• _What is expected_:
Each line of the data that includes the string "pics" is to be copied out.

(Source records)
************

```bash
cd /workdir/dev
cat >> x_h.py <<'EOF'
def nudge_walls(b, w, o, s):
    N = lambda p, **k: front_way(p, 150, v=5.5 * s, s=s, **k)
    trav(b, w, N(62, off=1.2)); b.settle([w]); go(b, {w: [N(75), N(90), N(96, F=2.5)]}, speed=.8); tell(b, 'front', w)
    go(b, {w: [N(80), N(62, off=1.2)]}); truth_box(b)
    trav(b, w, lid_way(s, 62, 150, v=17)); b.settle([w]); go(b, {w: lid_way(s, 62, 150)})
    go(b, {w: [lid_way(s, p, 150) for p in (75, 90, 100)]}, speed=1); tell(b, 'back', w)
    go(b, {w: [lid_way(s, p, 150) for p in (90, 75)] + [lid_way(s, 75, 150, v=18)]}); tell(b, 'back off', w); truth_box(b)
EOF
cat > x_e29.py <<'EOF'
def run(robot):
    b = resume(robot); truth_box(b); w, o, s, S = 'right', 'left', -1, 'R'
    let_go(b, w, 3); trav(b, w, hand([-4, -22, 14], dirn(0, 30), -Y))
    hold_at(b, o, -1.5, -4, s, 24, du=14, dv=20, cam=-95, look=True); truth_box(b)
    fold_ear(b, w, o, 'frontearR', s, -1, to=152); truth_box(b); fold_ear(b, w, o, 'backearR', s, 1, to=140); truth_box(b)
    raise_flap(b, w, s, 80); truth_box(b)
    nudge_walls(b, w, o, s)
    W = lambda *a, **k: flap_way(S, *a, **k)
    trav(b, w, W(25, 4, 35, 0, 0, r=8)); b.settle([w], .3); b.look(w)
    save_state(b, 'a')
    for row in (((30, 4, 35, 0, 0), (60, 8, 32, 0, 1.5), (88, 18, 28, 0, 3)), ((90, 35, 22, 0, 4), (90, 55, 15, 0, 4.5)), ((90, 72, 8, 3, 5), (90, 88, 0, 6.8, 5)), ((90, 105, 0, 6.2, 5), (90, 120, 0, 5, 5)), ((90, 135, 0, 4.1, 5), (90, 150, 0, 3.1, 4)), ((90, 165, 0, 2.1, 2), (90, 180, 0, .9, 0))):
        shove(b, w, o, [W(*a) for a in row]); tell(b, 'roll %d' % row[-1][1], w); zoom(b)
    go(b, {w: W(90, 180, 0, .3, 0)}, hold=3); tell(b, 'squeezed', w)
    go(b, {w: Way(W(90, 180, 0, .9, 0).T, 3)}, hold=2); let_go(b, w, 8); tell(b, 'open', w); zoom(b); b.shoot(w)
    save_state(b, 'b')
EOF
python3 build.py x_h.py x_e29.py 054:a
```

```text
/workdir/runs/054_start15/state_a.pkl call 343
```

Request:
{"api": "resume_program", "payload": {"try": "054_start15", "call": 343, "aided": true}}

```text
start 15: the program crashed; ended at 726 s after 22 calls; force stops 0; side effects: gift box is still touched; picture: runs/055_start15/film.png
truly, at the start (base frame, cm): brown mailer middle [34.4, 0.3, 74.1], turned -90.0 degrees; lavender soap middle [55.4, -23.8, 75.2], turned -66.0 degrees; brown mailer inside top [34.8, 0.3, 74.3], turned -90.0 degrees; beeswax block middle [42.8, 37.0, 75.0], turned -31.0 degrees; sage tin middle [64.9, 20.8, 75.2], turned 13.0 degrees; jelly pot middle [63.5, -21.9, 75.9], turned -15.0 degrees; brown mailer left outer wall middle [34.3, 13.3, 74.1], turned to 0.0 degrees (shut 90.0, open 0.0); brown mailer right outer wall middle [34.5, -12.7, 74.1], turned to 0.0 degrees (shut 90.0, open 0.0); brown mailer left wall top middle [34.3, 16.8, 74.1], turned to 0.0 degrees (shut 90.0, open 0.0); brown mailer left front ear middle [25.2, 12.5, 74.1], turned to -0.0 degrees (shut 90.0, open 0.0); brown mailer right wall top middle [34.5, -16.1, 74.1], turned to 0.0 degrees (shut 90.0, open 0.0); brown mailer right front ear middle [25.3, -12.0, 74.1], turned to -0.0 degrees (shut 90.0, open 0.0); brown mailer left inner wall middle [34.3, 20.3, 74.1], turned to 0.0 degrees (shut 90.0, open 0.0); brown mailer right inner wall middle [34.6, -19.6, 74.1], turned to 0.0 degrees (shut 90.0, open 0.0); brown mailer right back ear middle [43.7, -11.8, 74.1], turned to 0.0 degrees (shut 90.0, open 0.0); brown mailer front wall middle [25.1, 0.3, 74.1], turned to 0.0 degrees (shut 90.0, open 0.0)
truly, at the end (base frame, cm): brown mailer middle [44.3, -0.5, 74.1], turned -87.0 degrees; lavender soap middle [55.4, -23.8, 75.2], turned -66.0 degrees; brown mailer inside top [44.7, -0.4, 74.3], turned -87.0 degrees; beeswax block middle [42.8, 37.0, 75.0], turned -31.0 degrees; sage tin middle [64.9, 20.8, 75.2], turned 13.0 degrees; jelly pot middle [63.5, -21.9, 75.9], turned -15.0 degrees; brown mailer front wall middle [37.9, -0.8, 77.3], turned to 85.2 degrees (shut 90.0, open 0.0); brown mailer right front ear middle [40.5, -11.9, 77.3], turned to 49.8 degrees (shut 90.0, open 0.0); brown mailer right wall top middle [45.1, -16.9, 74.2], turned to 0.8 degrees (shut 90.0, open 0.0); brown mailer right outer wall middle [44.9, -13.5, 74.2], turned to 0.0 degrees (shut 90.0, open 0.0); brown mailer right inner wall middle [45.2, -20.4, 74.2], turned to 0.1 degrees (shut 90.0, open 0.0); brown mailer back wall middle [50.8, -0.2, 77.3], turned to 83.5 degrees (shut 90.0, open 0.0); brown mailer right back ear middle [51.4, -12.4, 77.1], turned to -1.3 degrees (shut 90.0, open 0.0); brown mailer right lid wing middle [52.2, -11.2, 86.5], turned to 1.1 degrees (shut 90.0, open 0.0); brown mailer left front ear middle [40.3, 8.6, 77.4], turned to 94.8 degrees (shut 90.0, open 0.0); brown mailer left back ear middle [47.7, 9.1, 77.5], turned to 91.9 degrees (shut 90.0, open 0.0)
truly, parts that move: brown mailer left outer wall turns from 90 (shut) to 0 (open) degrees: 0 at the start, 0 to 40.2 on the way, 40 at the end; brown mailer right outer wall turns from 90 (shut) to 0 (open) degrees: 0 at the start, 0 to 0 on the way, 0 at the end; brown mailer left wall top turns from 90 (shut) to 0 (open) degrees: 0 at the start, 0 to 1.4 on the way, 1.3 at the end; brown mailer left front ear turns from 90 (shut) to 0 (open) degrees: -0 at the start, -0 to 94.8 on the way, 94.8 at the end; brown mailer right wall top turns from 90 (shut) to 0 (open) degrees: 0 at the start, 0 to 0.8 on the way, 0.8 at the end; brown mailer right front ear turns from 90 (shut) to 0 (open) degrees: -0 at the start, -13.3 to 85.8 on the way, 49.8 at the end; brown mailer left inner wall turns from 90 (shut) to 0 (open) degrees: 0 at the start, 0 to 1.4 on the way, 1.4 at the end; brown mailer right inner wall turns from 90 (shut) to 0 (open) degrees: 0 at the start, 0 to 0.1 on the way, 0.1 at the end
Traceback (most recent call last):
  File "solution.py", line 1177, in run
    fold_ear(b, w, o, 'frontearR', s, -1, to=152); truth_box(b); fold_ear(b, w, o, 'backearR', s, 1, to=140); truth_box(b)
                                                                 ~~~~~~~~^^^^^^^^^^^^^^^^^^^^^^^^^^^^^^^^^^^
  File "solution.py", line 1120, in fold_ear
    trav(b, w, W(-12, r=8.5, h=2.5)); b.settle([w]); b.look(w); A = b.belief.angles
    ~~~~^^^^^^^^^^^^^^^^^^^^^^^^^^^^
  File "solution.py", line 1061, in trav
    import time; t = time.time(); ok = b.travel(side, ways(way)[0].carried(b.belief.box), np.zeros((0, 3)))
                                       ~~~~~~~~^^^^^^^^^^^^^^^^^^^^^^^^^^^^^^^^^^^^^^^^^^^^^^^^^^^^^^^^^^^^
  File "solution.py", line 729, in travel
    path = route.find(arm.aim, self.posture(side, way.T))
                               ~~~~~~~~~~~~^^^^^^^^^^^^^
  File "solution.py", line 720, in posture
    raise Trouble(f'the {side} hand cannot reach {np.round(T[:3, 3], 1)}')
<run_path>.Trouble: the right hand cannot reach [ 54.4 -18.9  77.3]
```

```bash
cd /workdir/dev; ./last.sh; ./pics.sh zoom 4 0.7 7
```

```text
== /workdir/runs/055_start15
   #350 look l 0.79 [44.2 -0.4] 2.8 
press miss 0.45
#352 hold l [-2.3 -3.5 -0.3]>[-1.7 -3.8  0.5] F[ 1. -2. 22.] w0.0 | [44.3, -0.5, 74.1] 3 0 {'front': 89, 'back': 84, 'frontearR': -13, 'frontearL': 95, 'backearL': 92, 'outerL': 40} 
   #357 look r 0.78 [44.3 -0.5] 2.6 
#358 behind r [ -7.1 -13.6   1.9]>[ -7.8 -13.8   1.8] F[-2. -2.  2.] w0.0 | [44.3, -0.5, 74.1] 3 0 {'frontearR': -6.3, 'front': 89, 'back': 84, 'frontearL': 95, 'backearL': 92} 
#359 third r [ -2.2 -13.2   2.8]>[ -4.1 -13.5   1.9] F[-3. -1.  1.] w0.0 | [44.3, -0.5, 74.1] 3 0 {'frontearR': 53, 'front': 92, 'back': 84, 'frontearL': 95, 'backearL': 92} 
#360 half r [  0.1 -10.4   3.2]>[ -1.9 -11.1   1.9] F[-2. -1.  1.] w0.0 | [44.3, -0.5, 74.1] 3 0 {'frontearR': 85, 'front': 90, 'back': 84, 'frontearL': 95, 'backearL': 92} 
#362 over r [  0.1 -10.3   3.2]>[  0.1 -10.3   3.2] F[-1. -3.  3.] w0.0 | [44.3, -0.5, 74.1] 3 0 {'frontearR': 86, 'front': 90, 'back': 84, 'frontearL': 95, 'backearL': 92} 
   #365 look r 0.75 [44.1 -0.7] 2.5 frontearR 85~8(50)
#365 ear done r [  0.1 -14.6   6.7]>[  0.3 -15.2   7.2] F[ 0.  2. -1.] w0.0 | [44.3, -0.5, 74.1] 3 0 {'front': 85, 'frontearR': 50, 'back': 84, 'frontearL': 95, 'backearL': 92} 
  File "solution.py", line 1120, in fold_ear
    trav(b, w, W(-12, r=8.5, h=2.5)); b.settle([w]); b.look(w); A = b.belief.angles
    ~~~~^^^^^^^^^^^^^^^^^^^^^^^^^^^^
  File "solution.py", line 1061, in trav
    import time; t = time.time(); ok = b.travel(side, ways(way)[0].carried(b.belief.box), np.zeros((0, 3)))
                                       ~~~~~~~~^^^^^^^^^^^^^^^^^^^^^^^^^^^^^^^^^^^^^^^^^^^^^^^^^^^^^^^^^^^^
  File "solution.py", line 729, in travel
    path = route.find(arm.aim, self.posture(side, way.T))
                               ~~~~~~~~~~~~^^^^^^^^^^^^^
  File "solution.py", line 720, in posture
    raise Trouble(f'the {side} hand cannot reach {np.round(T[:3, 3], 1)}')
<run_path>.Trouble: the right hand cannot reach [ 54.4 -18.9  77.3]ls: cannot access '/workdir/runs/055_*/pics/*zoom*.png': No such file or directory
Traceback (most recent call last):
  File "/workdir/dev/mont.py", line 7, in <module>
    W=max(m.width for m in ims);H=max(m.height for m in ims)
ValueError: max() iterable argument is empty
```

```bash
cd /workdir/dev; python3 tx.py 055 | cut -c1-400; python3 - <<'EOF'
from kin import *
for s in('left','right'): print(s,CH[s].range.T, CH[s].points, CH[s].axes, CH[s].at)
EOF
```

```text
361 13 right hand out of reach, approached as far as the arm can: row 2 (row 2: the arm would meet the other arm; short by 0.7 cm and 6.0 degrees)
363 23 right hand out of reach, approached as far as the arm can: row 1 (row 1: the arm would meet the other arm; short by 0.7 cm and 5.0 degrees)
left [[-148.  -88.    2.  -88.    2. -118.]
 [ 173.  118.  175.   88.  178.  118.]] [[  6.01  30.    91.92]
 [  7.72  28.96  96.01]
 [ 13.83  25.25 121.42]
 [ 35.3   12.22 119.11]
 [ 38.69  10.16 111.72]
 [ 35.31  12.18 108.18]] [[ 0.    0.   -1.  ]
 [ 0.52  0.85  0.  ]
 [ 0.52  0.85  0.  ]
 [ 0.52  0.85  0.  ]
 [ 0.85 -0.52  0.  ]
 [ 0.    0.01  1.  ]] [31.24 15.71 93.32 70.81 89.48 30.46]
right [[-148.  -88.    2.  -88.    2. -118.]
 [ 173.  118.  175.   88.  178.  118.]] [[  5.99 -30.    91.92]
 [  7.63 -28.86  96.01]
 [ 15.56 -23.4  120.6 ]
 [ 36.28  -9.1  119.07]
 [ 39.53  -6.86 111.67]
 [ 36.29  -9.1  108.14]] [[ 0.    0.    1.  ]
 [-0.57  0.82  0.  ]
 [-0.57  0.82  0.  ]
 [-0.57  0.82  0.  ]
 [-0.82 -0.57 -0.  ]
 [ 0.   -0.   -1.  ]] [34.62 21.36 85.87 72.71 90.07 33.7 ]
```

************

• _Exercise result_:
cd /workdir/dev; ./last.sh; ./pics.sh zoom 4 0.7 7
<run_path>.Trouble: the right hand cannot reach [ 54.4 -18.9  77.3]ls: cannot access '/workdir/runs/055_*/pics/*zoom*.png': No such file or directory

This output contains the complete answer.